KING OF PRUSSIA, Pa. -- (BUSINESS WIRE) -- Trevena, Inc. (NASDAQ: TRVN), a clinical stage biopharmaceutical company focused on the discovery and development of G protein coupled receptor (GPCR) biased ligands, today announced that the U.S. Patent and Trademark Office (USPTO) has granted U.S. Patent No. 8,796,204, “Beta-Arrestin Effectors And Compositions And Methods Of Use Thereof,” which covers methods of use for TRV027, including a method of treating acute heart failure. The patent is expected to provide coverage for methods of use for TRV027 until at least 2029. Corresponding patent applications are pending in major markets throughout the world. TRV027 is an investigational peptide drug currently being studied in the BLAST-AHF Phase 2b trial for the treatment of acute heart failure (AHF).
“This patent bolsters our intellectual property estate, providing significant coverage for the use of TRV027 in the treatment of acute heart failure,” stated Maxine Gowen, Ph.D., chief executive officer. “Together with granted and pending composition of matter patents worldwide, we believe we are building a comprehensive and enforceable patent portfolio to protect the commercial potential of TRV027.”

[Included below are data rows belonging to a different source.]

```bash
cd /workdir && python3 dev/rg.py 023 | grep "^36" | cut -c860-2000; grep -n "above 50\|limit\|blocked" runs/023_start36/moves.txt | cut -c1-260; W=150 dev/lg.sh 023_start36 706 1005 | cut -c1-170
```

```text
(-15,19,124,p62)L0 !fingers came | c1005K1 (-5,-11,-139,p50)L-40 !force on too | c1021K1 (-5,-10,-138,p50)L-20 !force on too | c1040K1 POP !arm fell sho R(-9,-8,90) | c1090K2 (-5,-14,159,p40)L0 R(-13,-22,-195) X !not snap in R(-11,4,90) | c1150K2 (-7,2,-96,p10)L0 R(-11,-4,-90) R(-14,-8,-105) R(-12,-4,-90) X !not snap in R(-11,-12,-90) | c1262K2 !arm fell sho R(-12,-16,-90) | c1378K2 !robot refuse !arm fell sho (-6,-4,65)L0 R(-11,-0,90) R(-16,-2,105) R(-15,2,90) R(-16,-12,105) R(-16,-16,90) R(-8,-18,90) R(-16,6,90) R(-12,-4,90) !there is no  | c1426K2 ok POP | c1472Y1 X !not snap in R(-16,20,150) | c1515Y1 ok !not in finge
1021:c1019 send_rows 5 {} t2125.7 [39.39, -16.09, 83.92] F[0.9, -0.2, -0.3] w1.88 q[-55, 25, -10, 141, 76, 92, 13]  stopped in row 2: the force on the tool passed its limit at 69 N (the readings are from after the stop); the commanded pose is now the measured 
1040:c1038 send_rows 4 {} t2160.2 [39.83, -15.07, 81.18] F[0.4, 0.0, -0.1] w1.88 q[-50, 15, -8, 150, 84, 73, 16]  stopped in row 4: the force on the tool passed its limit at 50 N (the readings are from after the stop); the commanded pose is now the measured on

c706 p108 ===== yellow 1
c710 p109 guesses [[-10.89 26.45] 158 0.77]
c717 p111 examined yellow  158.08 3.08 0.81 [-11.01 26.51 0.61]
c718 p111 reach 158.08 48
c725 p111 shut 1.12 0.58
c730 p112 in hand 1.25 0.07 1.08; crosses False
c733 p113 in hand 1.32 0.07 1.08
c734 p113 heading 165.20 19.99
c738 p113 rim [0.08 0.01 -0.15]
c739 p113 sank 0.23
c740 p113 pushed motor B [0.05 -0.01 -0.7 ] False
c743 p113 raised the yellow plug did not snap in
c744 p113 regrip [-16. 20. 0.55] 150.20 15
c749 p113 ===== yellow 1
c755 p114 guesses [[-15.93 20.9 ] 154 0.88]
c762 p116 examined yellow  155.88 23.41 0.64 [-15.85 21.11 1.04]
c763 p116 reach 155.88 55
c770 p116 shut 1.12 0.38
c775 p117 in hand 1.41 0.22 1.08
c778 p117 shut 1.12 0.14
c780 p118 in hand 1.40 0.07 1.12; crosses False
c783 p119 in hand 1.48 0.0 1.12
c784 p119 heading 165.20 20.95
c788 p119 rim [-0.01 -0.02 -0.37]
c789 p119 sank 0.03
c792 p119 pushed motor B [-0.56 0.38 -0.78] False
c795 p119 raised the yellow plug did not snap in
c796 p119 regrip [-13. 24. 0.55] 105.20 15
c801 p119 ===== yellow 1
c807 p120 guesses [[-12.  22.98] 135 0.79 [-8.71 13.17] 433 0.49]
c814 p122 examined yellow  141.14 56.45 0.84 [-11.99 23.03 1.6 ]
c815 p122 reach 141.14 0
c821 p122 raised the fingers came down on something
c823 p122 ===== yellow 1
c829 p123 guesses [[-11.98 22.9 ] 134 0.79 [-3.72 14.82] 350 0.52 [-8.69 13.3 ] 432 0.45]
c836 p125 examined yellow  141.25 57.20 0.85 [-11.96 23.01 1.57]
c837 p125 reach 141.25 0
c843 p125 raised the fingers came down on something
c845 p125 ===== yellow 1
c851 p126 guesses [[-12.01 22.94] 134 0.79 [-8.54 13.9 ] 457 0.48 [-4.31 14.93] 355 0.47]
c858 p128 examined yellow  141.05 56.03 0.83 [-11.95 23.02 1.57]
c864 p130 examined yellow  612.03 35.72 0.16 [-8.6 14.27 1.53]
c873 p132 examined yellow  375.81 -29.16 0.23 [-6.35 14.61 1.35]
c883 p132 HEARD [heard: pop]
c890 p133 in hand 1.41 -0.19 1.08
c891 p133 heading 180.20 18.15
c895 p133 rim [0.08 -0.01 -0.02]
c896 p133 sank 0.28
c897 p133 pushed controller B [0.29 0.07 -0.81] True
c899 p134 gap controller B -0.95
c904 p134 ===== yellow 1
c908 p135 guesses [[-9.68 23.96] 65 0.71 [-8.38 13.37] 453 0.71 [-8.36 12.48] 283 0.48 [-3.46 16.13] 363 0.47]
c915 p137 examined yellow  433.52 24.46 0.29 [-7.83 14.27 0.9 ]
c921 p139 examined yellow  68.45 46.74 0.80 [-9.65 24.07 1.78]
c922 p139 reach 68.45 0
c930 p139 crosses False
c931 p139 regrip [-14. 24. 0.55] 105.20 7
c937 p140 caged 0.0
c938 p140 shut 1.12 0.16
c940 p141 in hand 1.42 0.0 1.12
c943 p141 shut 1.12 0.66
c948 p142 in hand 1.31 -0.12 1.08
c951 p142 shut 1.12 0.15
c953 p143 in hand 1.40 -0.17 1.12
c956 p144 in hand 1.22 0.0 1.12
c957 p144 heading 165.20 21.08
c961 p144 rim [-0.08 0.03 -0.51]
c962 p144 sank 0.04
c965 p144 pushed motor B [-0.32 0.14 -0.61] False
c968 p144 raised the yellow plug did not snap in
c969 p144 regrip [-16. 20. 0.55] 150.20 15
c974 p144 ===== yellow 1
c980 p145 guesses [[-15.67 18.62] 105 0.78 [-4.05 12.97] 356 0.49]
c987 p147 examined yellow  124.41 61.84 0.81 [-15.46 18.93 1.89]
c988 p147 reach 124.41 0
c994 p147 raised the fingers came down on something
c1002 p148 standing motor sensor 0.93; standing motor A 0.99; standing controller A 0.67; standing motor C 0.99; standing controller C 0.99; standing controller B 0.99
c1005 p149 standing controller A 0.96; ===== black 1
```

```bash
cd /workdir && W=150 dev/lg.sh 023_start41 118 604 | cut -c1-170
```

Trevena owns all rights to the TRV027 patent portfolio, which includes an issued U.S. composition of matter patent for TRV027 that extends until at least 2031 and additional issued and pending composition of matter patent applications worldwide. Trevena has granted Actavis, Inc. (formerly Forest Laboratories) an exclusive option to license the TRV027 intellectual property portfolio following the completion of the ongoing Phase 2b trial.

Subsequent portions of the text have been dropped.